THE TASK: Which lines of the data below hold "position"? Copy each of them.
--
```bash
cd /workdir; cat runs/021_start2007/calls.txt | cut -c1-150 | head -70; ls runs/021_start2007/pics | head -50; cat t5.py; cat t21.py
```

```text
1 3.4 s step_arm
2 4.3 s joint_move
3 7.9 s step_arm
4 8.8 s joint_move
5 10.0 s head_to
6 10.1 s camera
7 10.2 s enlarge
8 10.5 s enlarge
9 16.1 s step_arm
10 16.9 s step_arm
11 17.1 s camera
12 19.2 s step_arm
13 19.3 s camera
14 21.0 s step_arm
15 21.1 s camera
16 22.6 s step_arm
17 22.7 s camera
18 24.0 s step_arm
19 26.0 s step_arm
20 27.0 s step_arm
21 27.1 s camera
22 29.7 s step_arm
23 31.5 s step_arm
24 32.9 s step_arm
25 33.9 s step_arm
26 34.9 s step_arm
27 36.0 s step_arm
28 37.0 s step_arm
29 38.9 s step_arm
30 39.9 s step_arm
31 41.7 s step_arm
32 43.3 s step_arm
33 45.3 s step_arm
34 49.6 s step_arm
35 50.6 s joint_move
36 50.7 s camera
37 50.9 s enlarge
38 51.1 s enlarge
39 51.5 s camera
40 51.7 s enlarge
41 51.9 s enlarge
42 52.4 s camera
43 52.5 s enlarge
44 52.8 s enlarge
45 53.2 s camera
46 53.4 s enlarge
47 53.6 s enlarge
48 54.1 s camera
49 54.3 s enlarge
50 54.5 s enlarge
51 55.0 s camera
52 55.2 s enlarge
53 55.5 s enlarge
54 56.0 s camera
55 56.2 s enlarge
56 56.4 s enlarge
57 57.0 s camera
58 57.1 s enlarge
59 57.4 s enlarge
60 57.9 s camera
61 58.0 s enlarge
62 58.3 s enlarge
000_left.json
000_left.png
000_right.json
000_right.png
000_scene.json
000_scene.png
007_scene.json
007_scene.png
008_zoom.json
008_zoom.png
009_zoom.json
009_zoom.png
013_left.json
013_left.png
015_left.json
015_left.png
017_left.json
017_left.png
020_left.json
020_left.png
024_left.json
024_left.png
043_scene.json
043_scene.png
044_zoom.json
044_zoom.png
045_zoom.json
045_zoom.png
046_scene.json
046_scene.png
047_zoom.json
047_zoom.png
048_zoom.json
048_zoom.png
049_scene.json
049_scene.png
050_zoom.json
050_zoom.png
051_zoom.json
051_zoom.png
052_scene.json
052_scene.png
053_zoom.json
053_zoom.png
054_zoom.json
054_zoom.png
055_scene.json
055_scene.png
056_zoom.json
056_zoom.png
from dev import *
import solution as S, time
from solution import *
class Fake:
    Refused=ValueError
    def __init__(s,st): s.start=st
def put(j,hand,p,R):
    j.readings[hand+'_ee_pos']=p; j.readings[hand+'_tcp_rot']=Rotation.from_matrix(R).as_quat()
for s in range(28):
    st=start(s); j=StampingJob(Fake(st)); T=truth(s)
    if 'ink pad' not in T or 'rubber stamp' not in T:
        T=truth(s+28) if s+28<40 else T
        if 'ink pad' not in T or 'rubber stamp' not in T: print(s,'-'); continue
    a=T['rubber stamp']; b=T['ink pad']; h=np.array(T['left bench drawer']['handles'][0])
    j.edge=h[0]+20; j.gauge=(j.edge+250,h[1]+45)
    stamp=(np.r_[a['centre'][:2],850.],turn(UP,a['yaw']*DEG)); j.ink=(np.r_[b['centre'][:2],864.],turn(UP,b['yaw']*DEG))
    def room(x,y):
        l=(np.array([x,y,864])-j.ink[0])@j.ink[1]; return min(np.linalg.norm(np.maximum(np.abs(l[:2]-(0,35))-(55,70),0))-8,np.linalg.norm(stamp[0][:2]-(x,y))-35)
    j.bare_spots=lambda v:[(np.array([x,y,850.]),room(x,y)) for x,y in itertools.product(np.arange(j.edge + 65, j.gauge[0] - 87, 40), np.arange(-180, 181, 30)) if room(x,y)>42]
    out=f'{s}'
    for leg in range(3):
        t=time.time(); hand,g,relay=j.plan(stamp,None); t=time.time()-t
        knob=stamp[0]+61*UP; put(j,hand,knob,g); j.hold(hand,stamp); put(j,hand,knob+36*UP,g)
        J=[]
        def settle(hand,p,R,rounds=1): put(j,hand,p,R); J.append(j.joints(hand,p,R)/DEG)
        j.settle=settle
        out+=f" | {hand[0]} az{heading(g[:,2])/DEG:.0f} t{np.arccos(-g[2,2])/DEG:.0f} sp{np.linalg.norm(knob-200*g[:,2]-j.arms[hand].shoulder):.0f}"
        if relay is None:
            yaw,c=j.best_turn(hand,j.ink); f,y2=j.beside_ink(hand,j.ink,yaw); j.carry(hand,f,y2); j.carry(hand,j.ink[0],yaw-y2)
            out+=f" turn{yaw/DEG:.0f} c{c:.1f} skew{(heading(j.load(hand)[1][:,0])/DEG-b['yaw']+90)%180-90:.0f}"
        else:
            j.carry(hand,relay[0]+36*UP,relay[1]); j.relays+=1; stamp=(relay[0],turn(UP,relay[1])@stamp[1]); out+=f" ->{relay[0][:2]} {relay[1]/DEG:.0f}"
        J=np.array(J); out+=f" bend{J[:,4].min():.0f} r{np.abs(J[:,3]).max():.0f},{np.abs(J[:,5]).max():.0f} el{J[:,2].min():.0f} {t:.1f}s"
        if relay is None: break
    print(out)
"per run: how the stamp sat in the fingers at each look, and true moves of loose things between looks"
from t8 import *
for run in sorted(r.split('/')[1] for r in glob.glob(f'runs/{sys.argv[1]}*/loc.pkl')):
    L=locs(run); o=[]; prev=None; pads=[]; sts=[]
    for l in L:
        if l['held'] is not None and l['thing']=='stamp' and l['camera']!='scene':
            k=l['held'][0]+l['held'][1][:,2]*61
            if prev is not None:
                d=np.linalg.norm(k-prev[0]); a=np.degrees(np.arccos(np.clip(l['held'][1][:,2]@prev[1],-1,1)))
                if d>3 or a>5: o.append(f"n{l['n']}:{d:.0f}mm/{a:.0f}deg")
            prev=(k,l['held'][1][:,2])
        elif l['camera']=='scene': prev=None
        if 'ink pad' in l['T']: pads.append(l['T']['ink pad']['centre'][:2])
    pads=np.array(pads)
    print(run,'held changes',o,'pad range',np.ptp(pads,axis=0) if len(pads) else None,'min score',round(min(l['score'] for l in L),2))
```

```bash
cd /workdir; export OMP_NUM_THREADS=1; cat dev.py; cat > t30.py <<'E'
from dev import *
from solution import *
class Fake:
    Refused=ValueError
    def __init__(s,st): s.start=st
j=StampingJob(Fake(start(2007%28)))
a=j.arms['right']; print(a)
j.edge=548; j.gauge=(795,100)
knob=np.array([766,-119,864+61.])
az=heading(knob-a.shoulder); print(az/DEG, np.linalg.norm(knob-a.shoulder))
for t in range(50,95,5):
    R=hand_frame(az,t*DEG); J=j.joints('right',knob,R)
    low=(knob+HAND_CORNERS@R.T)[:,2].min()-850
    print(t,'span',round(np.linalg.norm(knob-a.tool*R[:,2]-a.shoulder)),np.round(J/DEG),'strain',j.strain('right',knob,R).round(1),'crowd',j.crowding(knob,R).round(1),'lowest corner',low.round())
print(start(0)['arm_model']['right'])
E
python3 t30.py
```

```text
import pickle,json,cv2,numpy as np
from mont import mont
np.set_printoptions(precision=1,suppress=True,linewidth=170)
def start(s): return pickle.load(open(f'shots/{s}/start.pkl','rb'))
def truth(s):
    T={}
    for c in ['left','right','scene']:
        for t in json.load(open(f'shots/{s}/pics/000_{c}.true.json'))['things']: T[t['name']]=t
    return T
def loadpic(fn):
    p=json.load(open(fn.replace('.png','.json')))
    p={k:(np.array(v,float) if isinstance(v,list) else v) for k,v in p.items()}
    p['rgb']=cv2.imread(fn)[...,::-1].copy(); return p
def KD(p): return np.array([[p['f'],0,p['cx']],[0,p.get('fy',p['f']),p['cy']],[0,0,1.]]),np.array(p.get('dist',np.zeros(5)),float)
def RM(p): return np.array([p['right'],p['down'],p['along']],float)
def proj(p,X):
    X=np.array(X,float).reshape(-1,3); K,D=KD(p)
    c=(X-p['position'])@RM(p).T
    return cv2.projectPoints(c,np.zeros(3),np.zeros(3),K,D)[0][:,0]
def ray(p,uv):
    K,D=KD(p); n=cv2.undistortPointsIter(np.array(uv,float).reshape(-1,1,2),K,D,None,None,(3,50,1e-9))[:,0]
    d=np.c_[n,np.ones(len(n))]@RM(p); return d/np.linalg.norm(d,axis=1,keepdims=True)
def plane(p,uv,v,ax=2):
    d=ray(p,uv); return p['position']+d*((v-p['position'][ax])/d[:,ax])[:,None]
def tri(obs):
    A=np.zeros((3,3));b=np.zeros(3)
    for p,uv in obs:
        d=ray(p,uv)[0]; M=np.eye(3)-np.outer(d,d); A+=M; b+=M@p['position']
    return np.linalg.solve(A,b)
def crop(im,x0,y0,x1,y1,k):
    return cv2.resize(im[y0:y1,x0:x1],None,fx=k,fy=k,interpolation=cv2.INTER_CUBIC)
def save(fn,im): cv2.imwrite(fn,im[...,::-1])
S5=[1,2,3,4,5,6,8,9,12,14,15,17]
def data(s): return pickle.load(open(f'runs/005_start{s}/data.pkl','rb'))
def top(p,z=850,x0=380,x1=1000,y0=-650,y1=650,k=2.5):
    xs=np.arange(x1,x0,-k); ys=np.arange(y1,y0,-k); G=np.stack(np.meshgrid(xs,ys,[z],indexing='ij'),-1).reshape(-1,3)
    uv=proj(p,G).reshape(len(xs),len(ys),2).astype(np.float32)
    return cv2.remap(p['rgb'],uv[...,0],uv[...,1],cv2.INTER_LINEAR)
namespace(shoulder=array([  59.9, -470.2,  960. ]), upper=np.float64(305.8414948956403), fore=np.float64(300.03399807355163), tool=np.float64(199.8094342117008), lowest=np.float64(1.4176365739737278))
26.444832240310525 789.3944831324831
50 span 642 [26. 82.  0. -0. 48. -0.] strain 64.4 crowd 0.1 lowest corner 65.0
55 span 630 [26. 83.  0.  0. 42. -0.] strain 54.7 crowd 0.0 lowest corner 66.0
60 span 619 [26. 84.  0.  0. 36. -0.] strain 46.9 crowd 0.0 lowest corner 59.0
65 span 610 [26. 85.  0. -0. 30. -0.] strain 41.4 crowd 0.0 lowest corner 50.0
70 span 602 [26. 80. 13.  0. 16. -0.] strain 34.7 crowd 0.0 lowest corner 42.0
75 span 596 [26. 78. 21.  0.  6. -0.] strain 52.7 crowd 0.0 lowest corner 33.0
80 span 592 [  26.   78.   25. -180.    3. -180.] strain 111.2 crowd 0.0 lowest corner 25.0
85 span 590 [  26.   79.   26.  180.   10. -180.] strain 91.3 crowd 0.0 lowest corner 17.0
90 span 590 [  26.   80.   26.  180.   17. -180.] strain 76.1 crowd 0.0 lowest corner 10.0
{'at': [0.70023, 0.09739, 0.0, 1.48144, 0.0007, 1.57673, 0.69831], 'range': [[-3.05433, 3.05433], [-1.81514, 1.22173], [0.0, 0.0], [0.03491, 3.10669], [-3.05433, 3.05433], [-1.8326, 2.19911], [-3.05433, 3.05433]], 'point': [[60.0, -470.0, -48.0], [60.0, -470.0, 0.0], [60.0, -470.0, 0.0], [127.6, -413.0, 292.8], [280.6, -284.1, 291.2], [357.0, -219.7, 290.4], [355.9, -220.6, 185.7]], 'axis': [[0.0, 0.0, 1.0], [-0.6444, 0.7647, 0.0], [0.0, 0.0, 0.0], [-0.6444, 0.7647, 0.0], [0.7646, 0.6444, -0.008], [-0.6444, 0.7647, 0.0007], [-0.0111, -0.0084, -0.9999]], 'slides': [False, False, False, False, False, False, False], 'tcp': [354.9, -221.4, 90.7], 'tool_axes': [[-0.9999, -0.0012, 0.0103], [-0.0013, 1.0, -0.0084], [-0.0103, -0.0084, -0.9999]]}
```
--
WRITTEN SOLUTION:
    c=(X-p['position'])@RM(p).T
    d=ray(p,uv); return p['position']+d*((v-p['position'][ax])/d[:,ax])[:,None]
        d=ray(p,uv)[0]; M=np.eye(3)-np.outer(d,d); A+=M; b+=M@p['position']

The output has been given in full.